In slit-less or wide-slit mode, stepping along the dispersion would allow independent solutions for spectrum and flat-field, but at a cost of lower spectral resolution. This technique is not likely to be useful unless the constituent spectra have a good S/N ratio (perhaps 10 or better), so that the shifts between spectra can be accurately determined. A variation on this technique involves using one of the available-but-unsupported contingent of "fpsplit" slits. These slits are designed to allow the wavelength projection of the spectrum on the detector to be shifted such that the fixed-pattern noise in the flat-field and the spectral flux distribution of the target can be computed simultaneously using techniques that have been successfully applied to data taken with GHRS. Note that this approach, too, is likely to work well only if the constituent spectra have a good S/N ratio. The performance of the "fpsplit" slits, the techniques for using them, and the ability to execute a shift in wavelength only, have yet to be evaluated. In the echelle modes Doppler smoothing will generally provide for increased S/N, thus lowering the need for fpsplits.

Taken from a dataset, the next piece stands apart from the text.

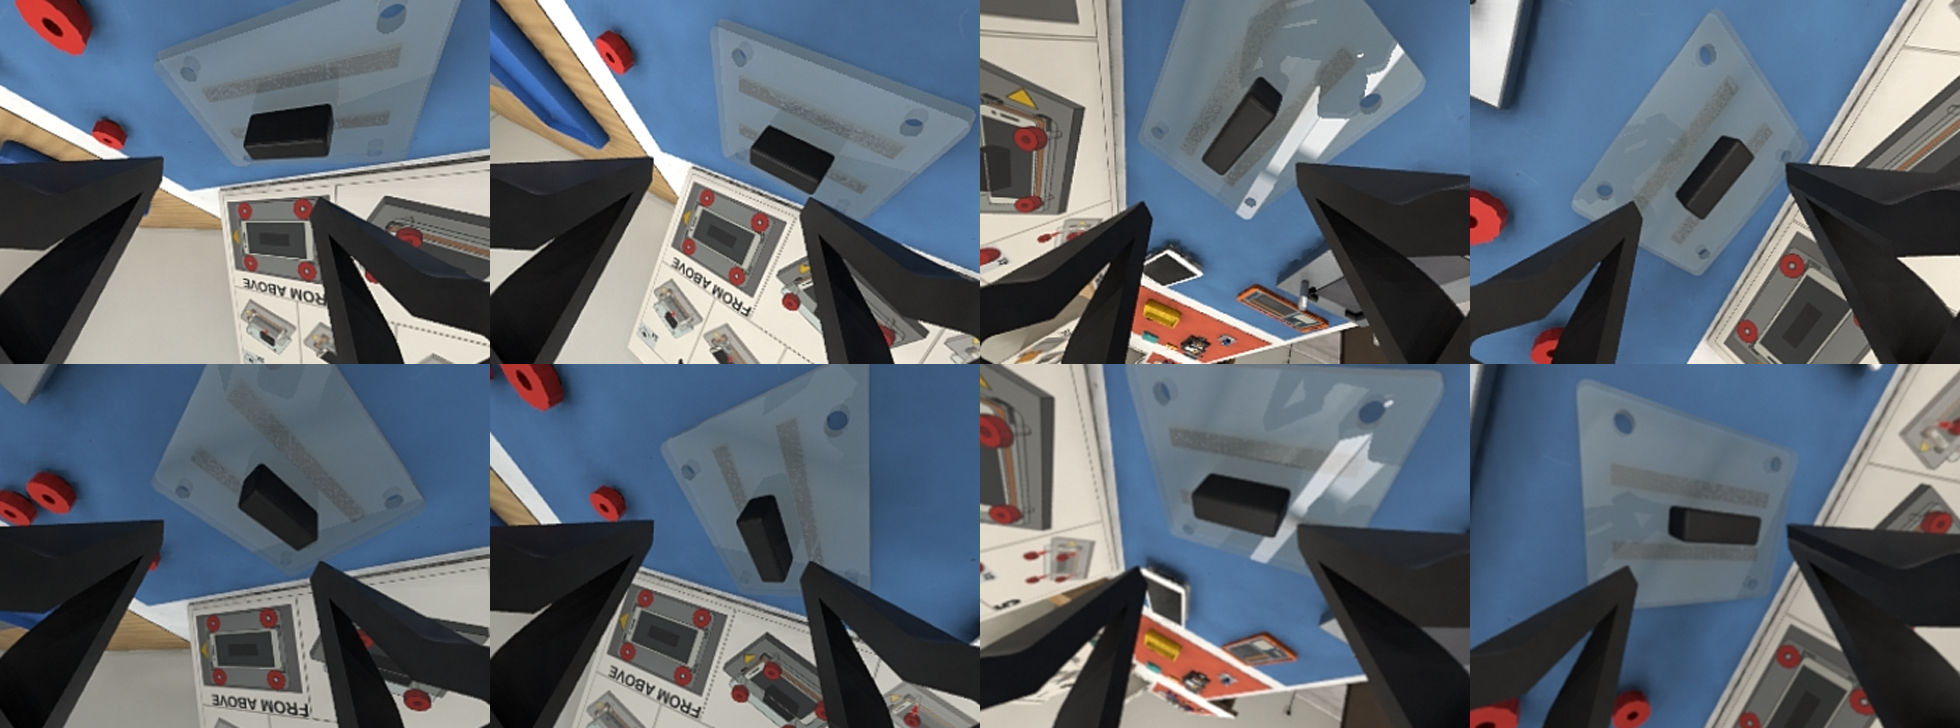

In many configurations the current predicted spectral line FWHM is less than two detector pixels. The realized in-flight line spread functions will depend on the thermal properties of STIS, which have yet to be evaluated, and the final in-orbit alignment. If the realized LSFs are found to be under-sampled, a special program in Cycle 7 will be initiated to determine the optimal observing strategy for those programs which require critical sampling. Possible solutions include stepping the target in the dispersion in a wide slit or slit-less aperture to subsample the LSF by displacing the spectrum. This technique can also be used to increase the S/N ratio. Note that in employing this strategy one will have to trade off the benefits of the sampling with the negative impact of increased wings in the LSF when using a wide slit, particularly for MAMA observations. Note that the use of ``high-res" (default) for MAMA observations may provide 15-30\% better sampling, but flat-field variability may make it difficult to realize the benefit, particularly if high S/N ratio spectra are needed.